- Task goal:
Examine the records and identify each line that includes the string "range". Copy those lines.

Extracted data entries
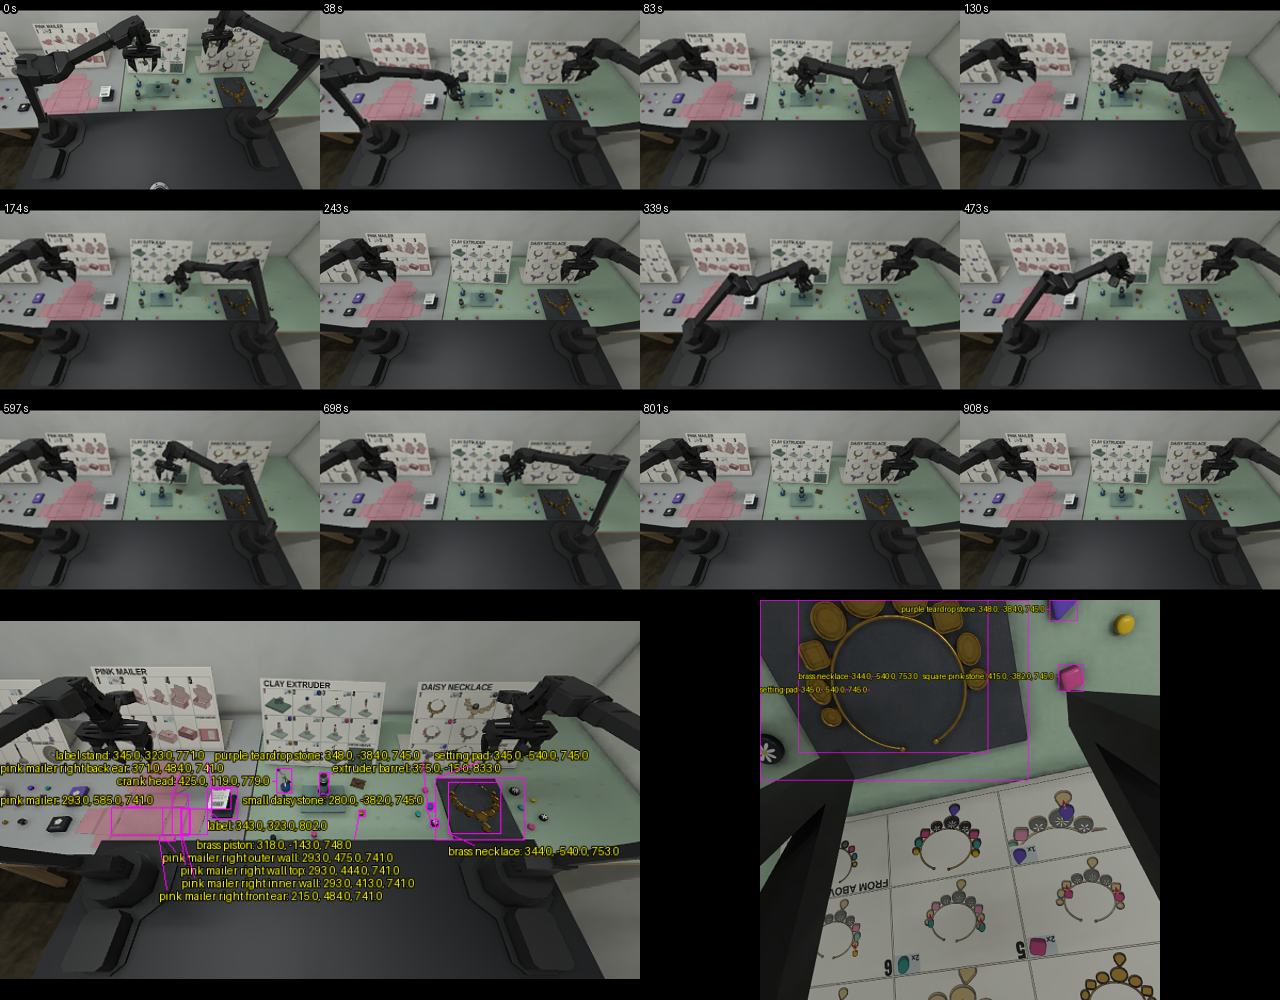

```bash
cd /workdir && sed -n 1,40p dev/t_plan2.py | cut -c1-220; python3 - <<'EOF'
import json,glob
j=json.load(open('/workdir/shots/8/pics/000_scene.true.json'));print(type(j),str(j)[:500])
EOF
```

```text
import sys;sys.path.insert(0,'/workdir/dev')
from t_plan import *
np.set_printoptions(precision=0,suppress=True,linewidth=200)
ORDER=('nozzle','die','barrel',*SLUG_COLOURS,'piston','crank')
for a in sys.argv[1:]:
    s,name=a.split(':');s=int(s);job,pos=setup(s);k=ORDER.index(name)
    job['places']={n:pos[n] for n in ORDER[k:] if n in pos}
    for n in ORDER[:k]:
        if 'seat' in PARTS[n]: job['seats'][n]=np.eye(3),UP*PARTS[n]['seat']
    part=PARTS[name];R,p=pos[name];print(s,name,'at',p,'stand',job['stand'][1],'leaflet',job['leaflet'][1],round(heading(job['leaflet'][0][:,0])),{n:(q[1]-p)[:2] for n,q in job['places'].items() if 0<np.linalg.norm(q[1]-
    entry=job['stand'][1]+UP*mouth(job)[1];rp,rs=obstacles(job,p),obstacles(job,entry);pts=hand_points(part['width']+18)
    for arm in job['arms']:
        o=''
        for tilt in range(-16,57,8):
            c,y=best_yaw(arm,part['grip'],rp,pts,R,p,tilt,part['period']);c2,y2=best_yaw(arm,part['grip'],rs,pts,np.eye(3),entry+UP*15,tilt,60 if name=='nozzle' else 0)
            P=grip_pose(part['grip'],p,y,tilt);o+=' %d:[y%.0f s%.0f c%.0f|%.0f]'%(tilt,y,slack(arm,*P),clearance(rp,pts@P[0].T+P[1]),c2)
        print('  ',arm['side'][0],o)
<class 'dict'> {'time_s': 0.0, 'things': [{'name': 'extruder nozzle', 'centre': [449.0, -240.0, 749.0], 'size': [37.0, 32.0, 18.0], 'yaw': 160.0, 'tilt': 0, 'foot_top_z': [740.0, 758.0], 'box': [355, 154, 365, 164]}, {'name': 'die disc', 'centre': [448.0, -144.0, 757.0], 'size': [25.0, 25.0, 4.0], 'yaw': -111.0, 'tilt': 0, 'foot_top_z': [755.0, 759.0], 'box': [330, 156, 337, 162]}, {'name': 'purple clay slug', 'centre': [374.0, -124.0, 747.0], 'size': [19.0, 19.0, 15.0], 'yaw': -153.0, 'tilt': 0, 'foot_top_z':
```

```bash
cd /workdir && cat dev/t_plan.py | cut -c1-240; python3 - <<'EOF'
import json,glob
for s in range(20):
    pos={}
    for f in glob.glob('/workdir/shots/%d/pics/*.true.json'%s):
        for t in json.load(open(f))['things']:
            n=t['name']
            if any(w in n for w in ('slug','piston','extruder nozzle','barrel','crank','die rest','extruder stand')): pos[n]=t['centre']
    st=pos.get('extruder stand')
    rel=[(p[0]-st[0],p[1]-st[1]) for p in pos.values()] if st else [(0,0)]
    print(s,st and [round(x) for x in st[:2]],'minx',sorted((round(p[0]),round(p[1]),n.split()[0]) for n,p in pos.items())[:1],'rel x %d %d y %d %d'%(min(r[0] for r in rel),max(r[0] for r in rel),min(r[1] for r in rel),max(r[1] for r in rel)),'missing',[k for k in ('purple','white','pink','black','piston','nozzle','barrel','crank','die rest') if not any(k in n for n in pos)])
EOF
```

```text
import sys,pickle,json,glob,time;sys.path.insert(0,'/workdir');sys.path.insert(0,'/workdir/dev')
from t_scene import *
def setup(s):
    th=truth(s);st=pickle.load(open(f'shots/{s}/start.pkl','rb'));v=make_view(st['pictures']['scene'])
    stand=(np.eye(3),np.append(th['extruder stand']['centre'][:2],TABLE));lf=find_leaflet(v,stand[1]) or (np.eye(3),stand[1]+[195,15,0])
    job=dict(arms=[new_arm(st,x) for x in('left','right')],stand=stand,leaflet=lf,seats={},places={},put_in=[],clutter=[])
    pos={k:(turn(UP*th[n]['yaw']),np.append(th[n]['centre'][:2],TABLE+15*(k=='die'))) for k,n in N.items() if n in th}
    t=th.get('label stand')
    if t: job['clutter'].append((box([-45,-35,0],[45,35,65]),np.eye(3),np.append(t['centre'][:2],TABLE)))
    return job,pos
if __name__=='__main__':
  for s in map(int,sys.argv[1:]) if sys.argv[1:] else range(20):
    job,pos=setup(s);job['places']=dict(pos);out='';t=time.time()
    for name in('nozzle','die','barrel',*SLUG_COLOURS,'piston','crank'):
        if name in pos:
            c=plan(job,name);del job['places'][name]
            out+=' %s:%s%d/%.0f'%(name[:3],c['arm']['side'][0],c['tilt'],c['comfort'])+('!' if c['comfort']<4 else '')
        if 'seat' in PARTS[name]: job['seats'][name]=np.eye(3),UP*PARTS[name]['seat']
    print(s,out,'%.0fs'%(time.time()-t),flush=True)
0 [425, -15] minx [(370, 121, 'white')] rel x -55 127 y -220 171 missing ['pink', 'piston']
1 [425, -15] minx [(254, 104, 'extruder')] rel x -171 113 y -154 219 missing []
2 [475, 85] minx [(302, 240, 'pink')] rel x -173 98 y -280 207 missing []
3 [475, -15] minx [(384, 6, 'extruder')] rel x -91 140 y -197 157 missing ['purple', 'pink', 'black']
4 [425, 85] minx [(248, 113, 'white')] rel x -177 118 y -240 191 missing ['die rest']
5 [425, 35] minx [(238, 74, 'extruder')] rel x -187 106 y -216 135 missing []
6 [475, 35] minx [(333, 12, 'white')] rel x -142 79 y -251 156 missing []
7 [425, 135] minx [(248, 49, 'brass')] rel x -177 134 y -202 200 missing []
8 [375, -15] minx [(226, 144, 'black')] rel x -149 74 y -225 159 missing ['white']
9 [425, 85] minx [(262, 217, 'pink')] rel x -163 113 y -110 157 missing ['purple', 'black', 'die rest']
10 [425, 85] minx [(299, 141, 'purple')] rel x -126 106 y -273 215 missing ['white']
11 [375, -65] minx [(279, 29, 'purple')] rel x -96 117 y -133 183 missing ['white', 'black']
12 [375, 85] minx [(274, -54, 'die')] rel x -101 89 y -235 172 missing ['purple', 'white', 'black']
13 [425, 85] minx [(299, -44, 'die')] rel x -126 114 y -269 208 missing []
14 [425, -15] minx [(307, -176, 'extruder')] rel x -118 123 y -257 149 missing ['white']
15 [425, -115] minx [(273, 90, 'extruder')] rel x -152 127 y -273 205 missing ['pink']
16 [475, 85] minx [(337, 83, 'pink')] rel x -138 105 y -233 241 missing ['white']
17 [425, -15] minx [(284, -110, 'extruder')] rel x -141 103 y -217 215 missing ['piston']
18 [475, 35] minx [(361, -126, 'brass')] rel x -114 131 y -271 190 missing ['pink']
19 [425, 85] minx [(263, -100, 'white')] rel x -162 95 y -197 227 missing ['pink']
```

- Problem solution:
        for tilt in range(-16,57,8):
for s in range(20):
  for s in map(int,sys.argv[1:]) if sys.argv[1:] else range(20):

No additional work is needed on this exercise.